Badan PBB untuk Pengungsi Palestina (UNRWA) memperingatkan dalam sebuah postingan di media sosial bahwa serangan Israel akan menimbulkan lebih banyak penderitaan dan kematian pada penduduk Palestina yang menurut otoritas kesehatan telah menewaskan lebih dari 34.000 orang sejak Oktober.

Perintah evakuasi tersebut menyusul pemboman intens Israel pada malam hari yang menewaskan 22 orang, termasuk delapan anak-anak, di kota tersebut. Hani Mahmoud dari Al Jazeera, melaporkan dari Rafah, perintah tersebut datang setelah serangan Hamas terhadap penyeberangan Karem Abu Salem yang dikenal dalam bahasa Ibrani sebagai Kerem Shalom.

Israel telah melakukan 11 serangan udara menyasar wilayah di bagian timur kota Rafah. “Penting untuk diketahui bahwa sejauh ini semua zona evakuasi yang ditetapkan oleh militer Israel belum aman bagi keluarga pengungsi.

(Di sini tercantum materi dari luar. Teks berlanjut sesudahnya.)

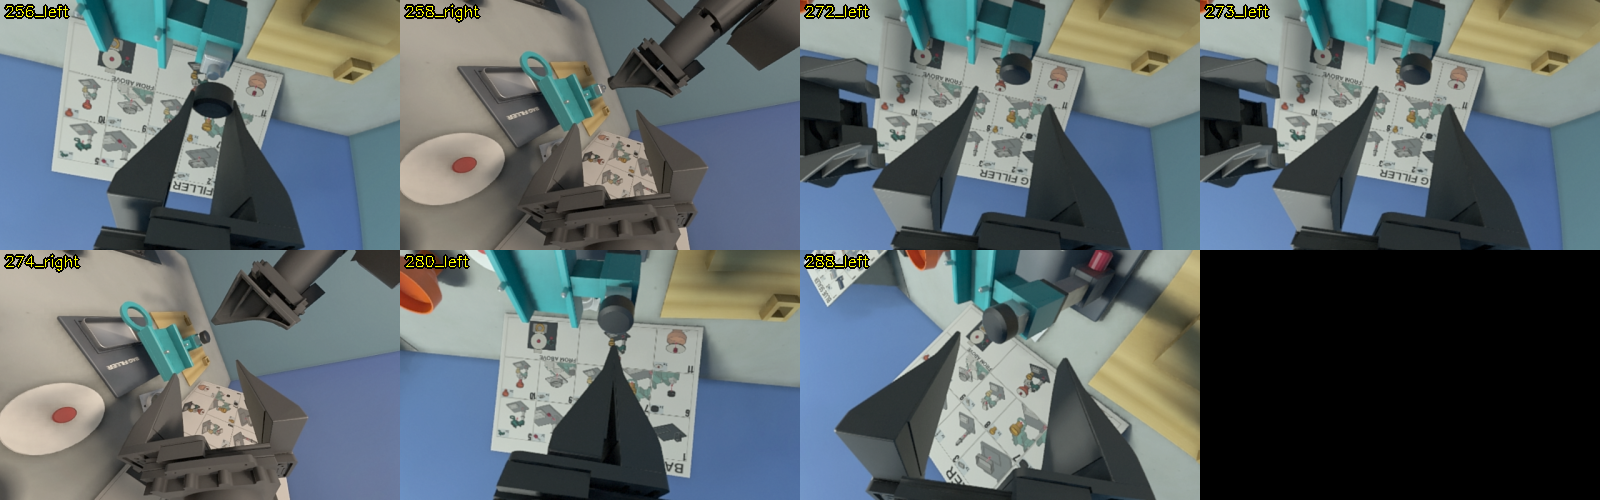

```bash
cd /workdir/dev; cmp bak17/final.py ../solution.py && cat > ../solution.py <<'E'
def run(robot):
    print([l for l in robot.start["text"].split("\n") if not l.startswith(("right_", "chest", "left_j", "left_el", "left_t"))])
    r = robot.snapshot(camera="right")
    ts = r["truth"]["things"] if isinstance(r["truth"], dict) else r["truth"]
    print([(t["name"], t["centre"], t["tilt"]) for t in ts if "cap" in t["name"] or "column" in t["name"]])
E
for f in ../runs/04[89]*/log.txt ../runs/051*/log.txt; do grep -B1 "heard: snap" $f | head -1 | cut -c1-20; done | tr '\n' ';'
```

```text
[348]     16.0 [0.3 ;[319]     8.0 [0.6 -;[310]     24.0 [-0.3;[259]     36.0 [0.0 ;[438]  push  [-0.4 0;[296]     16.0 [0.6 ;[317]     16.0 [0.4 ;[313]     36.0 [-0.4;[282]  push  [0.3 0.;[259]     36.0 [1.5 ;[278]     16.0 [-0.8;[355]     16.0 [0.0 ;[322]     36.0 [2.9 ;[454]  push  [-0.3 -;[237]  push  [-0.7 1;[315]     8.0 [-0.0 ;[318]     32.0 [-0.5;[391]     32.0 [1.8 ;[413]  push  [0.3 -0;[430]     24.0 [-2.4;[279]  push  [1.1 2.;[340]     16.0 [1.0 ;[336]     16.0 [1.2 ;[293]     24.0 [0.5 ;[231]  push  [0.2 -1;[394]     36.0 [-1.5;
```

Faktanya, daerah-daerah ini terus-menerus diserang, baik di Khan Younis bagian barat atau di sini di Rafah, tempat 1,5 juta orang mengungsi,” kata Hani Mahmoud.

Mediasi Belum Capai Kesepakatan

Menteri Pertahanan Israel Yoav Gallant mengatakan dalam sebuah pernyataan bahwa operasi militer di Rafah dilakukan karena penolakan Hamas terhadap proposal gencatan senjata di Gaza yang akan membebaskan beberapa tawanan. Seorang pejabat Hamas mengatakan delegasi kelompok tersebut sedang menuju ke Doha untuk “berkonsultasi” setelah putaran terakhir perundingan di Kairo gagal menghasilkan kesepakatan.

Direktur Badan Intelijen Pusat AS (CIA) Bill Burns diperkirakan berada di Qatar untuk melakukan pembicaraan darurat mengenai upaya mediasi dengan Perdana Menteri Qatar Sheikh Mohammed bin Abdulrahman bin Jassim Al Thani, kata sebuah sumber kepada kantor berita AFP. Para perunding Hamas tetap mempertahankan pendirian mereka bahwa perjanjian apa pun harus mencakup penghentian permanen perang di wilayah kantong tersebut, kata para pejabat Palestina.

Israel menolak gencatan senjata penuh, dan malah menawarkan jeda dalam pertempuran untuk memungkinkan pertukaran tahanan. Netanyahu berada di bawah tekanan yang semakin besar untuk menjamin pembebasan sekitar 130 tawanan yang tersisa di Gaza. Namun, ia juga didorong oleh mitra koalisi garis keras untuk melanjutkan perang.

Tareq Abu Azzoum dari Al Jazeera, melaporkan dari Rafah, ada rasa optimisme yang besar dalam beberapa hari terakhir di kalangan warga Palestina mengenai negosiasi di Kairo antara Hamas dan Israel. “Tetapi hal ini semakin berkurang menyusul pemberitaan media tentang perselisihan yang sama antara Hamas dan Israel,” katanya. 

Wakil Perdana Menteri Belgia Petra De Sutter memperingatkan bahwa invasi ke Rafah akan menyebabkan “pembantaian,” dan menyatakan bahwa negaranya sedang berupaya menerapkan sanksi baru terhadap Israel.